The shocking story was just that — a tall tale that played into an old, racist stereotype, otherwise known as “Blame a Black Man” syndrome.
Indianapolis detectives saw through the false accusation, and the perpetrator, Francisco Valadez, was arrested on Sept. 10 and charged with murder. Valadez, 29, allegedly admitted to the crime in police custody and revealed the spine-chilling details of the attack, according to a probable cause affidavit reported by local media.
On Sept 8, Dixon, 30, called an Uber to take her home after her late shift at a local strip club ended around 3:30 a.m. When she never returned, her worried family tracked her phone to the woods behind her residence, where they made a horrifying discovery.
According to court documents, Dixon had been dumped naked and was lying on her stomach. First responders pronounced her dead at the scene, and it was later discovered that she had been shot in the head.
Dixon’s cellphones proved invaluable again as they provided the first clues about a suspect for detectives. That night, she carried two phones with her, and they were both found near her body. Luckily, her mother knew the passcodes, and authorities were able to review her last messages, which led them to the Uber driver. The two reportedly made one stop in his BMW before arriving at her home.
Detectives located Valadez’s address and quickly caught up to him. During questioning, he fabricated an elaborate story about a Black man and an armed robbery gone wrong, telling police an assailant came up to his car and opened fire.
“[Valadez] added that the suspect shot [Dixon] in the thigh and that she kicked herself out of his car and he fled the scene,” according to the probable cause affidavit. “He also said that he had cleaned the blood out of his car.”
After police reportedly questioned his mother and seized evidence from his BMW, including the possible murder weapon, the suspect was brought to the station for further interrogation, where he continued to push the story of a Black assailant along with another story.

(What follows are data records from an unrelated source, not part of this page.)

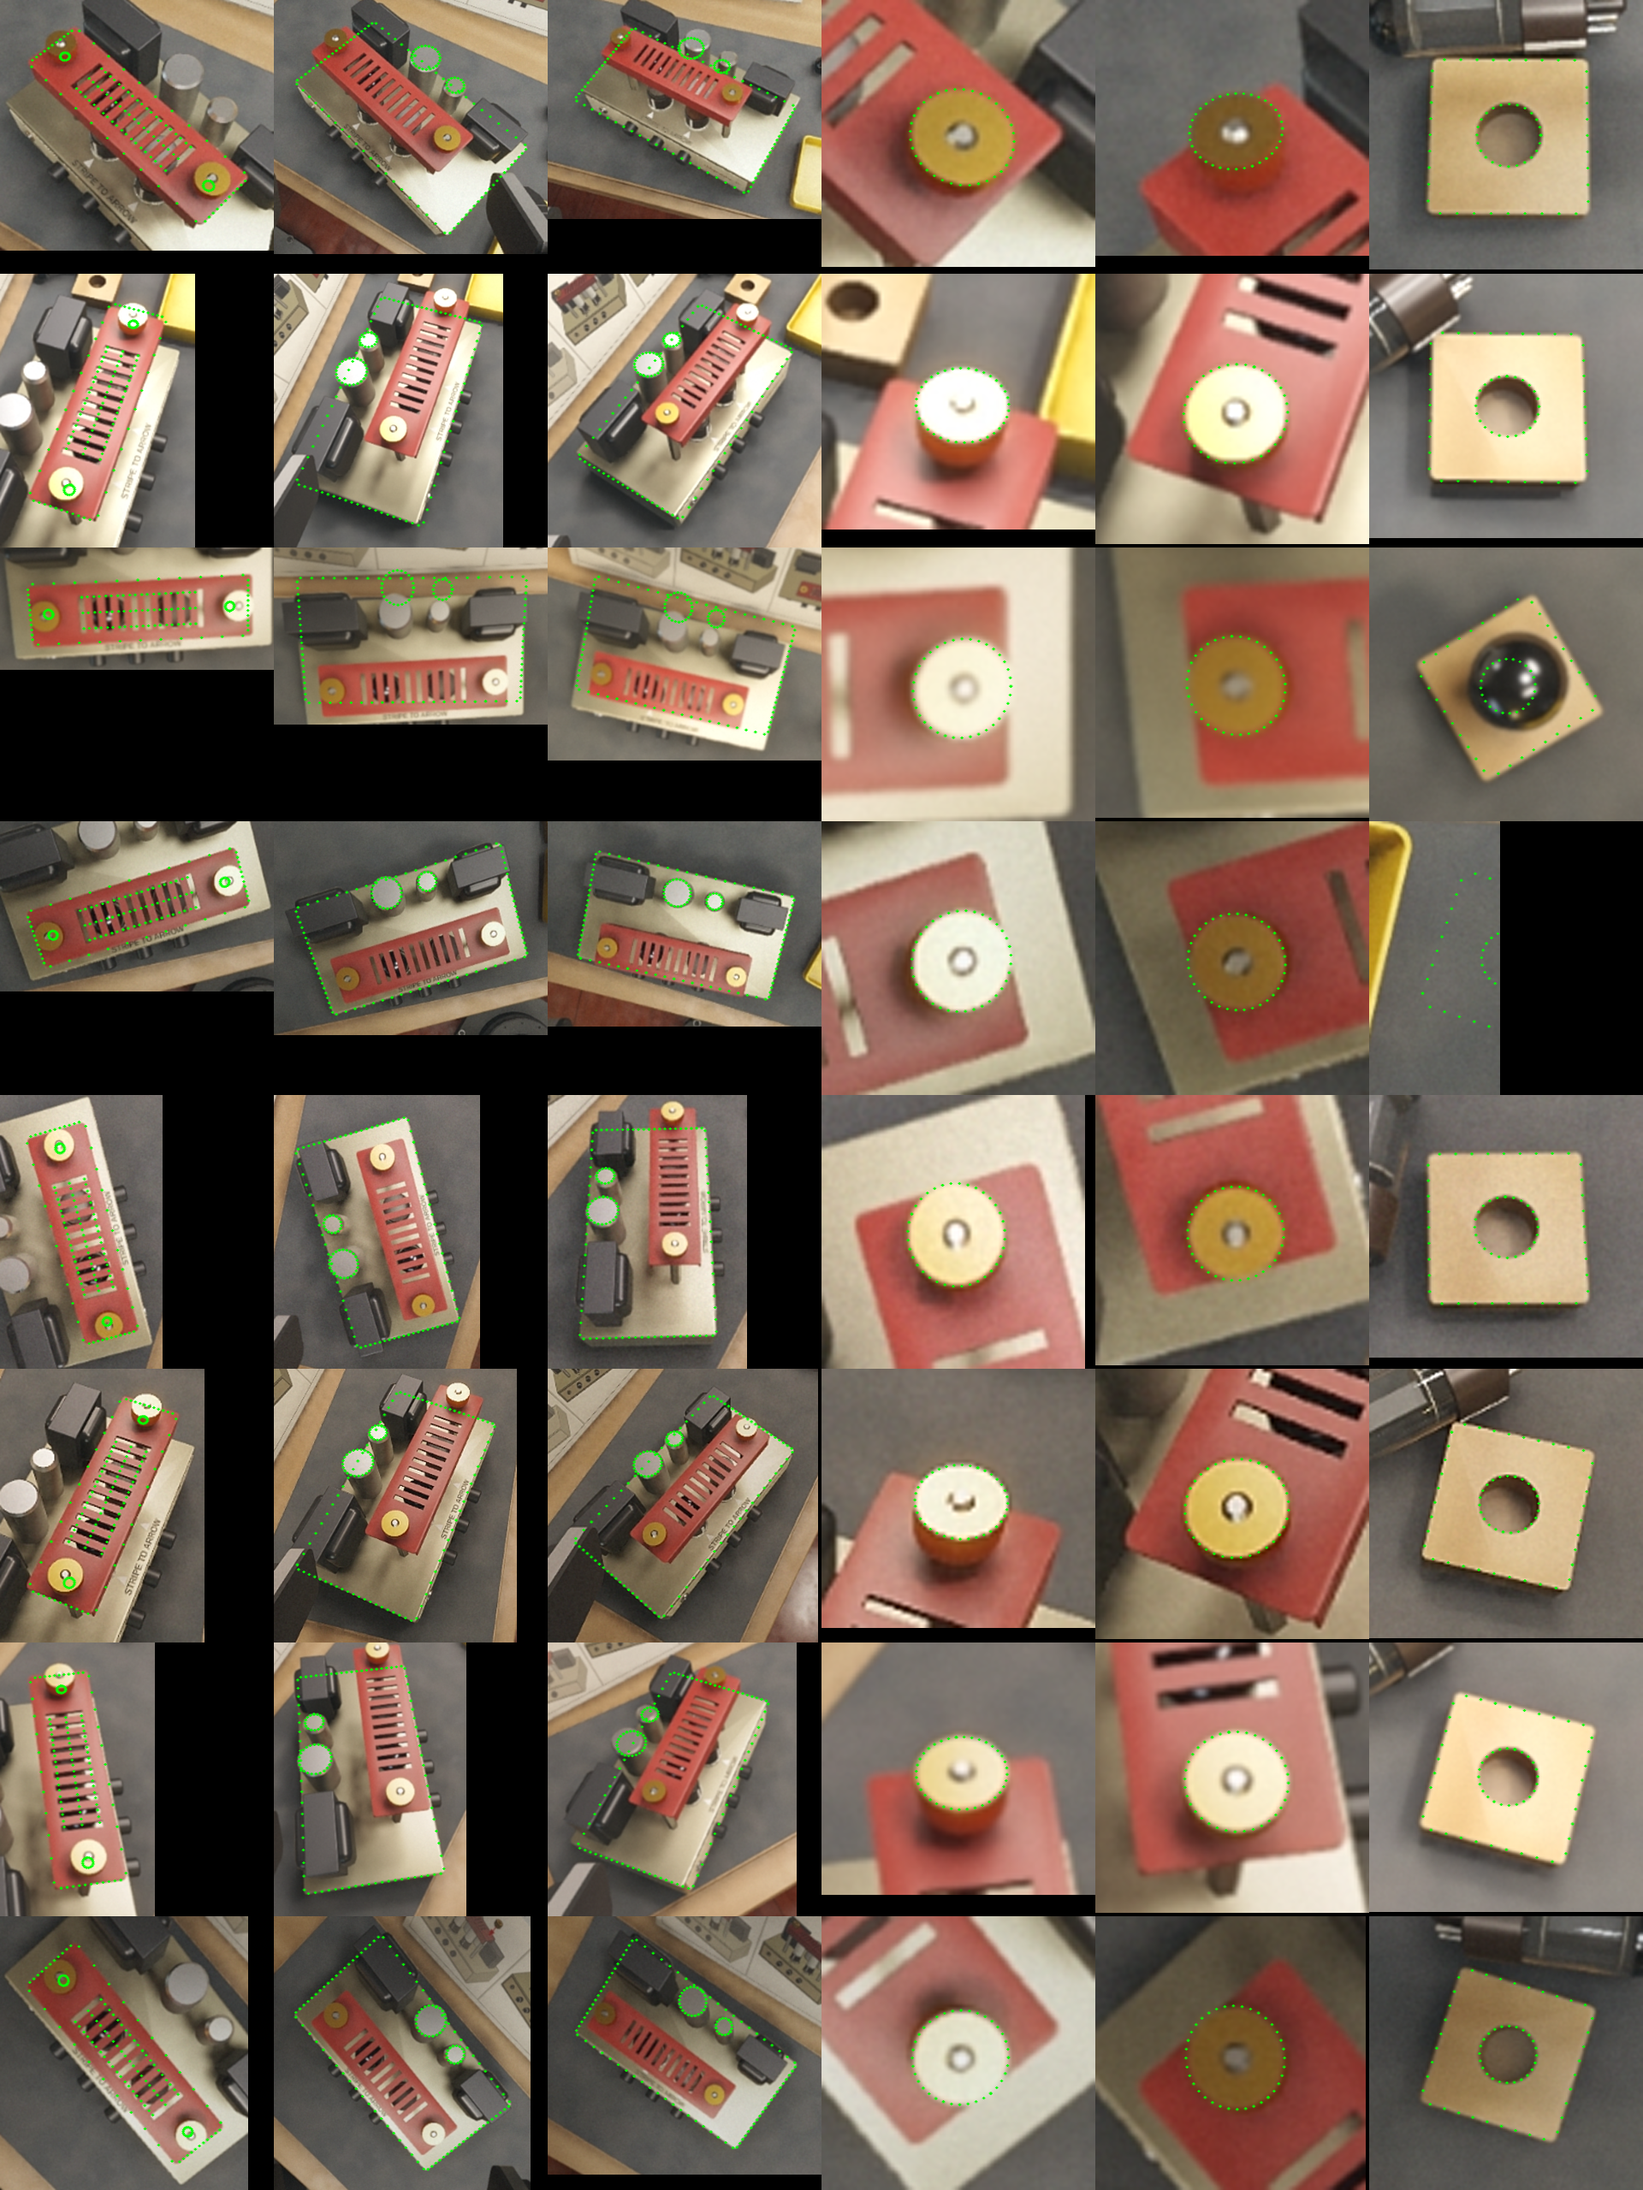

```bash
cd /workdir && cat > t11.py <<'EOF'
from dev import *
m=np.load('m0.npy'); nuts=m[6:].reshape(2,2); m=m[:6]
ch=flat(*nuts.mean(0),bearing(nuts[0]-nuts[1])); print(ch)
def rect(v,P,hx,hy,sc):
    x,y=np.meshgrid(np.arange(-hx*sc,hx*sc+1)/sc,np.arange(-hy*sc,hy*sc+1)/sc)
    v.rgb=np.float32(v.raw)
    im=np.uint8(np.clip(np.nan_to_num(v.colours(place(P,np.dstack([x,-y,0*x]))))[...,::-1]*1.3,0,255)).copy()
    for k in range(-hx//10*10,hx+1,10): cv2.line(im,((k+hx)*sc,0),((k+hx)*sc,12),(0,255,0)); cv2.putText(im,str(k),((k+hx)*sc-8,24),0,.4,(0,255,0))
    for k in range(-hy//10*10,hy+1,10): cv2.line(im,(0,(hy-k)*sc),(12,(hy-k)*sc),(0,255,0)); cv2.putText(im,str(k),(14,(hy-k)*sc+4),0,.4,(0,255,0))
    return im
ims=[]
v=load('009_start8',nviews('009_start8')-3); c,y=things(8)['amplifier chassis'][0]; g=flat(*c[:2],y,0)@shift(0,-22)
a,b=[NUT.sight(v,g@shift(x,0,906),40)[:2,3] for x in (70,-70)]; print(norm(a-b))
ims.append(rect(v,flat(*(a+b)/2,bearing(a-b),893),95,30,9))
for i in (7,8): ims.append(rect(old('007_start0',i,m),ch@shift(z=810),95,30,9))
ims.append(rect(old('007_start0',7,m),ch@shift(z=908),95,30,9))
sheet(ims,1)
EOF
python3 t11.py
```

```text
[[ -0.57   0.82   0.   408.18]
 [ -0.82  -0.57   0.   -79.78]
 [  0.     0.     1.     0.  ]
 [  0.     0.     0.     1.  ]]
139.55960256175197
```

But he eventually cracked and confessed to the crime, police said.
Valadez allegedly admitted to raping Dixon in the back of his car and becoming so enraged when she insulted his body that he pulled out his gun and shot her in the head. Police say he then dragged her out of his car and behind a barrier at the end of her dead-end street, where he had sex with her lifeless body.
“For people out there that’s doing stuff like that man did to my child because you picked up a stripper at work and thought that no one would care. We do. And you can’t do that,” the victim’s mother, Rise Dixon, told WRTV.
Thanks to the family’s efforts to track down her cellphones and the detective work by police, Valadez is now in custody on a felony murder charge, with more charges likely coming from the Marion County Prosecutor’s Office.
“This is just disgusting all around, and it did not have to happen,” said Indianapolis Metropolitan Police Chief Chris Bailey in a press conference on Sept. 10.
“This is a family that’s been ripped apart,” Bailey continued. “This woman is gone from the world unnecessarily by an evil act, and I’m glad that we were able to find this individual as quickly as we did so that he didn’t have an opportunity to perpetuate violence further in our community.”
By friends and family, Dixon is remembered as “fun-loving” and a “dedicated mother” of two children, 10 and 13.
“She was goofy, she was happy, always laughing, always caring” but was “a mom before anything … I’m still in disbelief, but I love you, girl, and forever will,” friend Sade Batey told WISH-TV.